Yıllarca bir inşaat mühendisi ve sivil toplum kuruluşu başkanı olarak İzmir’de inşaat sektörünün nabzını tutan Müteahhitler Federasyonu (MÜFED) Onursal Başkanı ve AK Parti İzmir Milletvekili Necip Nasır, yaşanan ekonomik krizin ve inşaat sektörünün geleceğine dair önemli bilgiler paylaştı. İzmir’de yaşanan kentsel dönüşüm ve yapı stoğu konularının çözüme kavuşması gerektiğini ifade eden Necip Nasır, “İzmir’de inşaat süreci itibariyle ciddi bir dönüşüm yaşanmadı. Ciddi bir çalışma yapılmadı. Kentsel dönüşüm adına Belediye Yasası’nın 3. maddesine rağmen az sayıda çalışma yapıldı. Depremin ardından anlıyoruz ki ciddi değişim ve dönüşümlere ihtiyaç var. İzmir’de 800 bin tane dönüşmesi gereken konut var.
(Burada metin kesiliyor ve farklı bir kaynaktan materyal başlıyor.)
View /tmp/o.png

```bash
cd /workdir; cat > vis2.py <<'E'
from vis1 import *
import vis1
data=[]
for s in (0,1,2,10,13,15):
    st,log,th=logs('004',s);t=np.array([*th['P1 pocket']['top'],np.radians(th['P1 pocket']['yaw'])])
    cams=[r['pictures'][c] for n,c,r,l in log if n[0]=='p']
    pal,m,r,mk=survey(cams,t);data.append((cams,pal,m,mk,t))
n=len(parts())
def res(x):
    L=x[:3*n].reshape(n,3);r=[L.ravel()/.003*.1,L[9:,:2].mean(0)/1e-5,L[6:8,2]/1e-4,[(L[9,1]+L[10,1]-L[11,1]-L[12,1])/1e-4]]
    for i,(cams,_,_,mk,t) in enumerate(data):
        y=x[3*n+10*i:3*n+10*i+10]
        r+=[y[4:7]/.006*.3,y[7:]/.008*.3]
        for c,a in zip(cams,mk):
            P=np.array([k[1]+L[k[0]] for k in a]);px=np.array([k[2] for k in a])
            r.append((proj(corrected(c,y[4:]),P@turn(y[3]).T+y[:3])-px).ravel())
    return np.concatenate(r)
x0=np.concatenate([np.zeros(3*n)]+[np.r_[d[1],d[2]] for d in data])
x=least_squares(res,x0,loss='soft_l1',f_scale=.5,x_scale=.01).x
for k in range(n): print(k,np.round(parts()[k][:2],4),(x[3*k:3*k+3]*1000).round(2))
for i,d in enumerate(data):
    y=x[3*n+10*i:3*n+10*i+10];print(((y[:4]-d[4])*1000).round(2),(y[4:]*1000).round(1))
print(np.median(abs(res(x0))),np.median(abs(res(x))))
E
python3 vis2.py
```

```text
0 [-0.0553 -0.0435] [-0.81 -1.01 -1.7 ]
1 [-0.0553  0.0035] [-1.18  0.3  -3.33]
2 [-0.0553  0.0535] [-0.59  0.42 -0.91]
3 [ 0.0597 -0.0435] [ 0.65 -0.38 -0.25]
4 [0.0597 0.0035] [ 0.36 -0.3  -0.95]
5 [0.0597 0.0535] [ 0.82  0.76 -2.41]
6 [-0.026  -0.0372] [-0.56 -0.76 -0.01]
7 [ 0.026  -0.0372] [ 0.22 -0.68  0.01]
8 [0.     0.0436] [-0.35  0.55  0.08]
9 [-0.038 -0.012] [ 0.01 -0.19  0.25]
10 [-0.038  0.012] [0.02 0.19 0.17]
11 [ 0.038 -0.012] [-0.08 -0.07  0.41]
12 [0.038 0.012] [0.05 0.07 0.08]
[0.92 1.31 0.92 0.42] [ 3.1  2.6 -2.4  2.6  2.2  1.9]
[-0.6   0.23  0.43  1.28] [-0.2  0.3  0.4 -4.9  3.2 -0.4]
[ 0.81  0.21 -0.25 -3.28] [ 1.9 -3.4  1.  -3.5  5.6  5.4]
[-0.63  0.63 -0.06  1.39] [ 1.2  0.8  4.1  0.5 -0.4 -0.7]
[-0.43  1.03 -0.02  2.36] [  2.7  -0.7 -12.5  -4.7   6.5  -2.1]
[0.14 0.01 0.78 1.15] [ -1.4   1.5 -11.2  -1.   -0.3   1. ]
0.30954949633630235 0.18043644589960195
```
Bütün aktörlerin harekete geçmesiyle dönüşebileceği aşikar. Depremde bir daha kötü bir sonuç alınmaması için herkesin aktif çözümler bulması gerekiyor. İzmir’de geçen ay Ankara’ya bağlı kentsel dönüşüm daire başkanlığı kuruldu. Bu birim belediyeler ya da vatandaşlar dönüşüm ile ilgili talepleri olduğunda işlerin daha hızlı yürümesi için faaliyet gösterecek. İzmir’in en büyük sorunlarından biri arsa üretilememesinden kaynaklı. Asıl neden ise planlamanın eksik olması. İzmir’de henüz uyumlu olmayan, merkez ilçelerde bile planları yapılmamış yerler var. Burada şehrin bölgesiyle bütüncül planlanması gerekiyor” ifadelerini kullandı.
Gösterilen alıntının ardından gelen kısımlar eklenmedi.